День рождения
Шрифт:
— А самец, знаешь, боится самку и подходит к ней только когда она спит! — сообщил он под конец.
— Как же так? — удивился Гибади.
— А так! Если она не спит, она его близко не подпустит. Как увидит, так и старается сожрать… прямо рвет на части и пожирает!
— Ну, уж это вранье!
— Правда! В книжке так написано!
Через некоторое время Миннигали все-таки заколебался и внес поправку:
— Ну, может быть, не все пауки такие кровожадные. Их ведь много разных. Всякие бывают пауки — и большие, и маленькие. Дойдем до седьмого класса, тогда уж на зоологии
В лесу было тихо. Только под ногами потрескивали сучья. У поваленной березы мелькнул заяц. Сначала он сидел на задних лапах и шевелил длинными ушами. Толстая верхняя губа у него тоже двигалась.
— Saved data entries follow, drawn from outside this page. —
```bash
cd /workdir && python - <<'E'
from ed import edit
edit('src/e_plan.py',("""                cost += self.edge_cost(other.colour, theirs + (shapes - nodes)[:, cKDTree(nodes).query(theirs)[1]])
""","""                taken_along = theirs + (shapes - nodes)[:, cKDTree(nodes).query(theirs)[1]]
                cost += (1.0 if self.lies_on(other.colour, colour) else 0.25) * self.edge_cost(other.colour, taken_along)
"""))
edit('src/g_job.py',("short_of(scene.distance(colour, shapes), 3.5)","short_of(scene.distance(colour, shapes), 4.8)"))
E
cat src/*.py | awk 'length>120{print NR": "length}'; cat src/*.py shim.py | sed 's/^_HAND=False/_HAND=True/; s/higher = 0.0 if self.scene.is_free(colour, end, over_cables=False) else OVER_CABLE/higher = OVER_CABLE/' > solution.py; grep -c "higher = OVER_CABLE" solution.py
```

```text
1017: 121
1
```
Он понюхал воздух и подергал усами, будто улыбнулся и спросил сам себя: «Что здесь делают эти мальчишки?» Вдруг сверху на зайца упал лист, и зверек в страхе прыгнул в сторону и мгновенно исчез в зарослях лопухов.
Мальчики от неожиданности замерли и ждали: вдруг заяц снова мелькнет в кустах? Но заяц больше не показывался. Наверно, удрал. А может, затаился под кустами и следит оттуда за ребятами своими испуганными желто-карими глазами?
Гибади опомнился первым и дернул Миннигали за рукав:
— Бежим, ведь мы опаздываем!
Мальчики пустились бегом.
На поле женщины! жали хлеб, а школьники вязали снопы; подальше, под высокими скирдами, колхозники молотили рожь.
Бригадир улыбнулся, увидев подбежавших Миннигали и Гибади, сказал:
— Вы, оказывается, молодцы, умеете держать слово. А я думал: обязательно проспите…
Запыхавшийся от бега Миннигали спросил, едва переводя дыхание:
— Какую работу вы нам дадите?
— Вам? — Бригадир немного призадумался и потом позвал старшего на току: — Как думаешь, Гильметдин, вот этим джигитам можно доверить мужскую работу?
Подошел Гильметдин весь в пыли и в мякине:
— Можно было бы здесь оставить, да уж больно щуплые. Вон поздоровее парни и то не выдерживают. Это ведь хлеб молотить.
— Может, найдем что-нибудь полегче? — спросил бригадир.
— Нет у нас такой работы… чтобы молокососам играть. Пусть снопы таскают.
— А чем мы хуже взрослых? Мы не отстанем от них, — сказал Миннигали и сдвинул брови.
— Ишь ты! Ну ладно, тогда попробуйте. Миннигали пусть подает в молотилку снопы, а этот, — бригадир кивнул в сторону Гибади, — пусть обмолоченную солому скирдует.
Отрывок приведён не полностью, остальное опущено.